On the surface, driving to Vail in the winter seems a lot like that. If you fly into Denver, you pick up a car, drive west on I-70 for an indeterminate period of time (for reasons we'll talk about later), get off the highway, and you are, quite literally, there. You are driving in the mountains, but it is on a multi-lane highway the entire way.

But throw in potentially hazardous snow conditions, the limited (and expensive) parking in Vail proper, the laws for driving in the mountains during the winter, and, of course, opportunistic rental car companies hoping you're not the wiser, and there is a lot to consider when driving to Vail in the winter indeed.

So, let's break down some of the important things to know for what should otherwise be an easy drive!

Driving in Vail is Easy, Driving To Vail is the Challenge

Driving Vail Pass in Winter

When it comes down to it, driving in Vail is practically a non-issue. The town is quite small such that you're never really more than five minutes from anything, and, even better, Vail makes it so easy for you to not drive at all!

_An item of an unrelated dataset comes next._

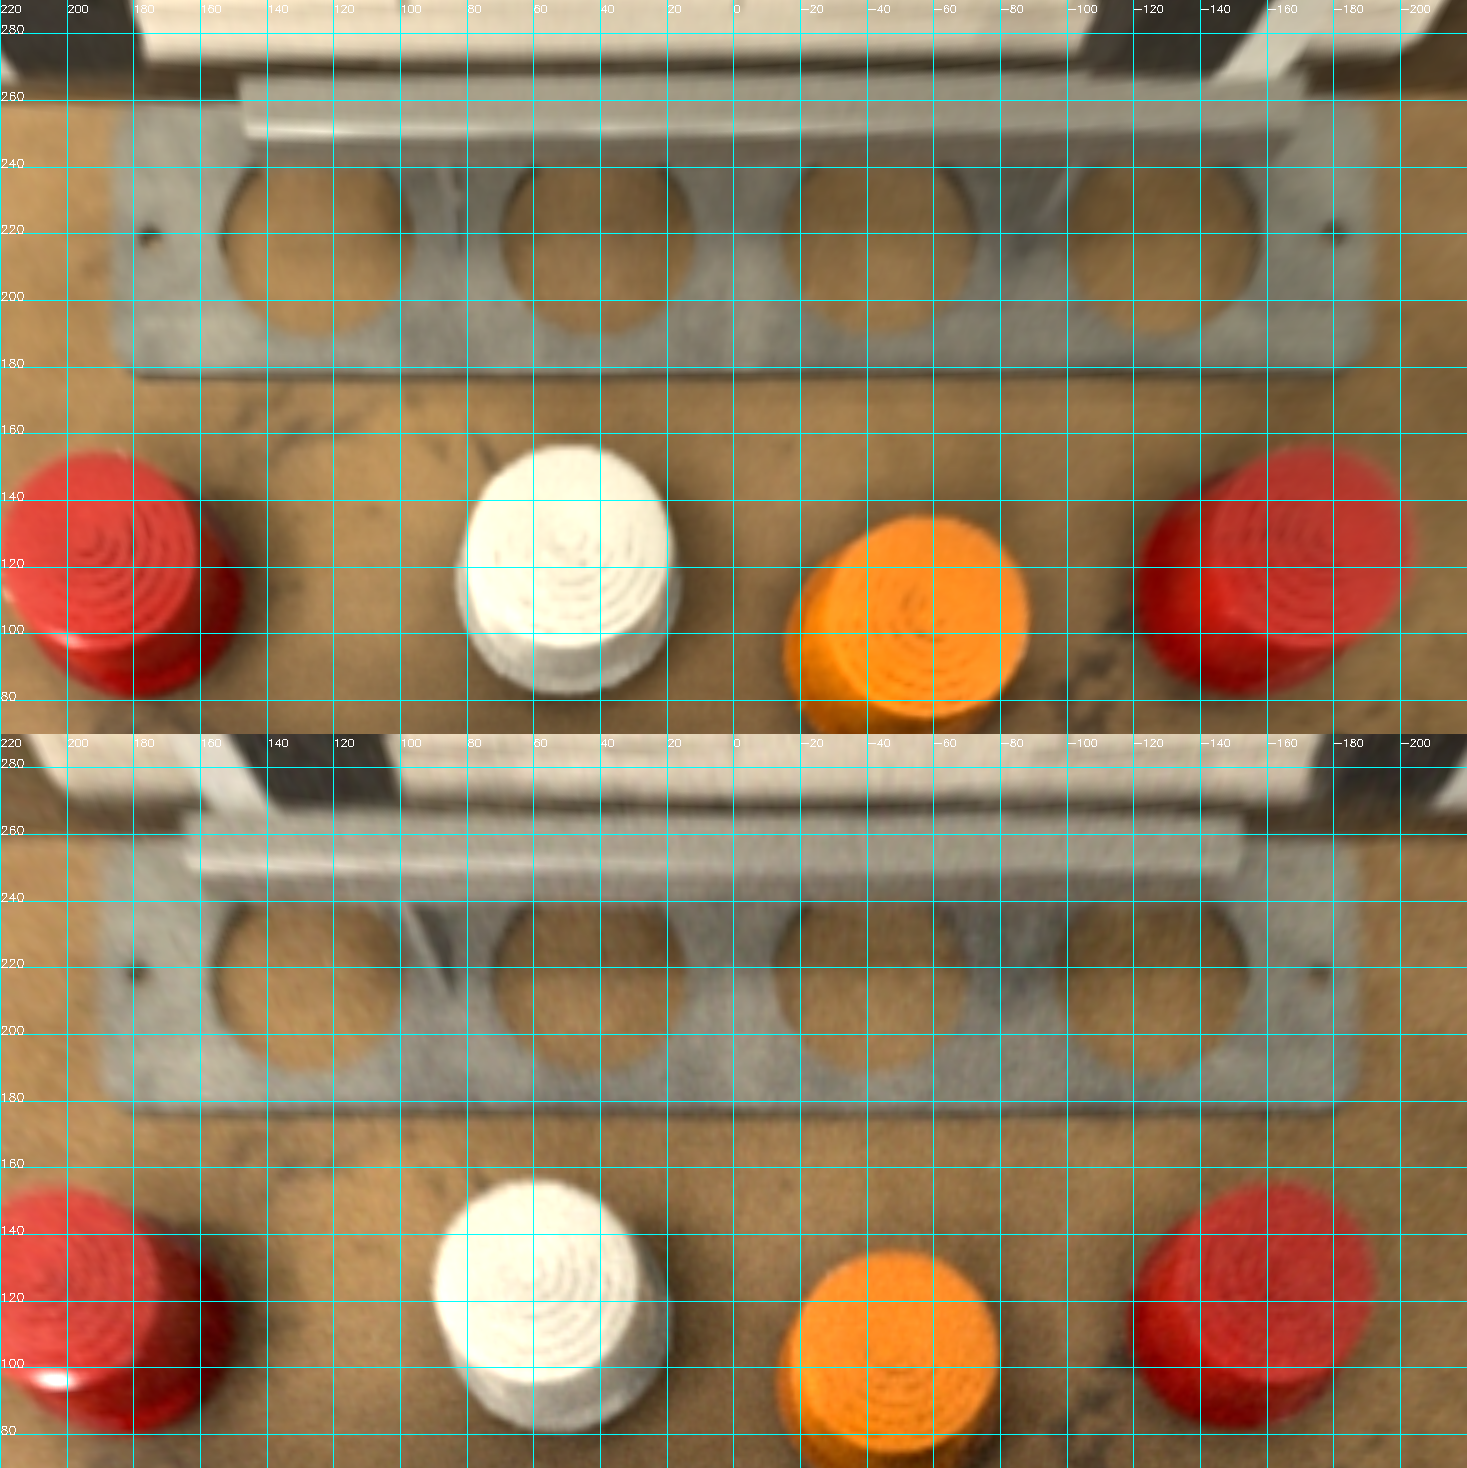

Ultimately, Vail has a strong desire to minimize the number of cars that come into the area for winter. They have limited parking, inflated rates (see: exceptional demand), and offer just about every incentive imaginable to try and get you to not utilize a car during your stay, even offering frequent buses completely free throughout the entire city.

Throw on free shuttles from hotels that are a bit further away from the villages (which are walking distance to the gondolas), and the need for a vehicle here drops dramatically unless you have other plans like driving to Glenwood Springs for a hot springs day or going elsewhere on your itinerary beyond simply heading back to an airport for departure.

The bigger problem here is if you choose to drive to Vail from Denver. 

First is because you will be driving in the mountains. This means winter weather is amplified and can be far more treacherous than driving in or near a city.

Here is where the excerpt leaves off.